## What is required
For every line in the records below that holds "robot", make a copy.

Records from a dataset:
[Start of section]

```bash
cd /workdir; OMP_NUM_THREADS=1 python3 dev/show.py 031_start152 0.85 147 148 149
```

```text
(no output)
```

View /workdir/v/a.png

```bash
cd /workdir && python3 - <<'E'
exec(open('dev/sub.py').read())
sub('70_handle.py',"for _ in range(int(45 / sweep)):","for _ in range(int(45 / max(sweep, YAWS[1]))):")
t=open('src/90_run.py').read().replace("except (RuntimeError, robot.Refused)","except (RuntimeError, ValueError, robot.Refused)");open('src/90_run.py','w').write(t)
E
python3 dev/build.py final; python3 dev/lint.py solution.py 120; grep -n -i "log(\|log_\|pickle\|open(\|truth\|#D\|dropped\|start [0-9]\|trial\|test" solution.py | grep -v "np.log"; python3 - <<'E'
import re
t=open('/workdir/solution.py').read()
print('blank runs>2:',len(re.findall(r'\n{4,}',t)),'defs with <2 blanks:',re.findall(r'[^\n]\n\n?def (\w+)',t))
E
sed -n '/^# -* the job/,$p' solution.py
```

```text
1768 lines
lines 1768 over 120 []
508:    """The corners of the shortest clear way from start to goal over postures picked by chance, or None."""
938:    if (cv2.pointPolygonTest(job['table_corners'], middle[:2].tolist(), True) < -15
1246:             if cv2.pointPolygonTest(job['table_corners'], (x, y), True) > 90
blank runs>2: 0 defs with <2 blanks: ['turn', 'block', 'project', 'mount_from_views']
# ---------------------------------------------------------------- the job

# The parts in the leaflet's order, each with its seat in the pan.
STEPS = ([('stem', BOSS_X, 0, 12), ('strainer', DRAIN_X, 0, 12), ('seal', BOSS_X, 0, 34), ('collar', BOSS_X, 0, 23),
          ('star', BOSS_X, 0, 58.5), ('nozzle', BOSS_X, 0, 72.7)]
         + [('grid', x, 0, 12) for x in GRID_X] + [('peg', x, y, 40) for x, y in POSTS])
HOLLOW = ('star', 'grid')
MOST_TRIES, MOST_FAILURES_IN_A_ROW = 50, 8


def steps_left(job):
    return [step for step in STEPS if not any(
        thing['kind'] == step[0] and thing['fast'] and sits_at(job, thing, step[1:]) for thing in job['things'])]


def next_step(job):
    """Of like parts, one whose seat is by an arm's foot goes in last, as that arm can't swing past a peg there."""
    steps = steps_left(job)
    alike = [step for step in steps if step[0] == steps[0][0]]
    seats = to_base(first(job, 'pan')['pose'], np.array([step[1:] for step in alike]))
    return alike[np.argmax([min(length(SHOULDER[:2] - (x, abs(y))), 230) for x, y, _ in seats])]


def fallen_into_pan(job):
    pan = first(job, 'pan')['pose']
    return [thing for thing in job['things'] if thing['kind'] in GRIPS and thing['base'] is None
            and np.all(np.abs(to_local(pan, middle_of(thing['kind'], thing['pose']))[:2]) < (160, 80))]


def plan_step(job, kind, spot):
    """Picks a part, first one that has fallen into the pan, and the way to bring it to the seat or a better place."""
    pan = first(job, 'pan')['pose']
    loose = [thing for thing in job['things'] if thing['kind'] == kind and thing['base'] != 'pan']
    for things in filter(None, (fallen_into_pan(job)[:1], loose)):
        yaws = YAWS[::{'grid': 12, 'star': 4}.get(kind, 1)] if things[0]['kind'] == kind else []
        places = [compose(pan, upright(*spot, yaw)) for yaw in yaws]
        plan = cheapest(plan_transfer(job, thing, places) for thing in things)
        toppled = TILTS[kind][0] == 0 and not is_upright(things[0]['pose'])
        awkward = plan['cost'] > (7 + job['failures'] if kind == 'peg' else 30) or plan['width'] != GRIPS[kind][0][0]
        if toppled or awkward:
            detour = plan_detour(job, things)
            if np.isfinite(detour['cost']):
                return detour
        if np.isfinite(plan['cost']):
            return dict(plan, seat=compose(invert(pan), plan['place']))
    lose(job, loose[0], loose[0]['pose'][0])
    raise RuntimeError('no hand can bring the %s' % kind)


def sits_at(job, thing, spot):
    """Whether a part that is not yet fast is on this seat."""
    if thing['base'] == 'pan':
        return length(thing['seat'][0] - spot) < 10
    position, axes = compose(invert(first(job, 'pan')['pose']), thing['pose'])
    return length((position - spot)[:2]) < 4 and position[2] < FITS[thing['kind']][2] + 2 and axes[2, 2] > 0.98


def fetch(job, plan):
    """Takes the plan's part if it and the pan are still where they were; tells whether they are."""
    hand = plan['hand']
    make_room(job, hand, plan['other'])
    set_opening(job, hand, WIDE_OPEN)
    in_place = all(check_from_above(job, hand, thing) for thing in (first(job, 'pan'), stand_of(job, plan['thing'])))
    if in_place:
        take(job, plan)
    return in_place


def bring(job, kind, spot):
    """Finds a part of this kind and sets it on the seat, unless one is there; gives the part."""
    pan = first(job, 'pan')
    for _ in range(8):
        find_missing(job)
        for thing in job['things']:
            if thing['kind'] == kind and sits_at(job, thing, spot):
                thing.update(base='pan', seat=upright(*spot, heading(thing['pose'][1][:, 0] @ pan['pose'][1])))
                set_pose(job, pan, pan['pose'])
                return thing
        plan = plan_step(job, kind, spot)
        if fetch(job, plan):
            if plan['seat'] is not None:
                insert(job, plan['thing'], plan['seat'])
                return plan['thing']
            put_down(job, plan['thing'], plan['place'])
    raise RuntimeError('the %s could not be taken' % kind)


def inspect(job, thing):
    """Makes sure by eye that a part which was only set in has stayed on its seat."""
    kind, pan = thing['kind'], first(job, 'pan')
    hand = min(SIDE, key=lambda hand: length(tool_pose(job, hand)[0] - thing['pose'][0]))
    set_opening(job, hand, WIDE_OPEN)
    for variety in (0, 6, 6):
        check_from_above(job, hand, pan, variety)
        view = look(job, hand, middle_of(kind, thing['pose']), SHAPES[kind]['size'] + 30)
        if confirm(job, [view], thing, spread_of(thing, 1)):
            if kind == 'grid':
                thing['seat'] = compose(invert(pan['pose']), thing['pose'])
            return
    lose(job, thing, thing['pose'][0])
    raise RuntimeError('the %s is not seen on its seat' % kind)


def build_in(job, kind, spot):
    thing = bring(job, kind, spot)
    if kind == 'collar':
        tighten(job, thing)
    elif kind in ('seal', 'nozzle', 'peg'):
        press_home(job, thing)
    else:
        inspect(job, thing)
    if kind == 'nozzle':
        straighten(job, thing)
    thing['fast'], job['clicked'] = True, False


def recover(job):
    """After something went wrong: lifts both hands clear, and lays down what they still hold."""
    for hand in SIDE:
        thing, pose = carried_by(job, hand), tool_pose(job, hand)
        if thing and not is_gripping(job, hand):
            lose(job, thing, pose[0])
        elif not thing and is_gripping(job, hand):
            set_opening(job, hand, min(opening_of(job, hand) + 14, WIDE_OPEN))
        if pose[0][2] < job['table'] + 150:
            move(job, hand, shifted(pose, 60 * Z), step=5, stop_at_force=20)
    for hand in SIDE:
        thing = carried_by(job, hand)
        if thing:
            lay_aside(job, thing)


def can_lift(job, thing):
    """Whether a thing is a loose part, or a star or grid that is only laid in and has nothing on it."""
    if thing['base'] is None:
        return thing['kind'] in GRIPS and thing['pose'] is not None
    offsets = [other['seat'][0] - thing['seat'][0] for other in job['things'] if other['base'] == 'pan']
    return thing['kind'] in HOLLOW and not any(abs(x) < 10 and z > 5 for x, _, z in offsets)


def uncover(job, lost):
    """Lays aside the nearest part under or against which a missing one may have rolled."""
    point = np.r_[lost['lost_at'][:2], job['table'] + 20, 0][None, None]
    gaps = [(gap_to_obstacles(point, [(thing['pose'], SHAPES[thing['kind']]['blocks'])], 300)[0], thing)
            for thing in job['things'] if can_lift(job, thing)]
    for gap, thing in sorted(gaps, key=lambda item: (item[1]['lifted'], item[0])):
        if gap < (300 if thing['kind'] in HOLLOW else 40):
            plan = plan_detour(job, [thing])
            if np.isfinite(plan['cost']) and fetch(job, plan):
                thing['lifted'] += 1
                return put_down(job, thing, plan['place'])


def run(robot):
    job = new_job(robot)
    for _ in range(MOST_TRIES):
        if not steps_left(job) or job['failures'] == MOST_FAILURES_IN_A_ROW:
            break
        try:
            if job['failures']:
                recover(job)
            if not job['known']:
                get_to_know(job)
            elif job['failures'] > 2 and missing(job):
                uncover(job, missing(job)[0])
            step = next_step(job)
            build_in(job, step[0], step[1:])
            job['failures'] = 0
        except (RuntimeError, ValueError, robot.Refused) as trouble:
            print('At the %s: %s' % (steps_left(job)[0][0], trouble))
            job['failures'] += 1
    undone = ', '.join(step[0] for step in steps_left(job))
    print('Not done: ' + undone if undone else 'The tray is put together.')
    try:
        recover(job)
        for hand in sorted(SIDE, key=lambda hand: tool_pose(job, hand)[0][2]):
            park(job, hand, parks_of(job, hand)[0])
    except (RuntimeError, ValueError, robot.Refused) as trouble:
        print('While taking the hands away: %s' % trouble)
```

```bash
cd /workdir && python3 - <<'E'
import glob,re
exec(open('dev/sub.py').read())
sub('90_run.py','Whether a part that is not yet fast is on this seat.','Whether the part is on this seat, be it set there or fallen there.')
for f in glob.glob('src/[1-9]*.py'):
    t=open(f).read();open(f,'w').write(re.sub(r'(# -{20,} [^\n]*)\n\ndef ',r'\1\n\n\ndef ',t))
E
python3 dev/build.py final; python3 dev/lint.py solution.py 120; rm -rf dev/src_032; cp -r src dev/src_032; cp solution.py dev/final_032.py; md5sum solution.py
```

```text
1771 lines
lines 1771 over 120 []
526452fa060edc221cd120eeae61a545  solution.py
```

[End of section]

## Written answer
t=open('src/90_run.py').read().replace("except (RuntimeError, robot.Refused)","except (RuntimeError, ValueError, robot.Refused)");open('src/90_run.py','w').write(t)
def run(robot):
    job = new_job(robot)
        except (RuntimeError, ValueError, robot.Refused) as trouble:
    except (RuntimeError, ValueError, robot.Refused) as trouble:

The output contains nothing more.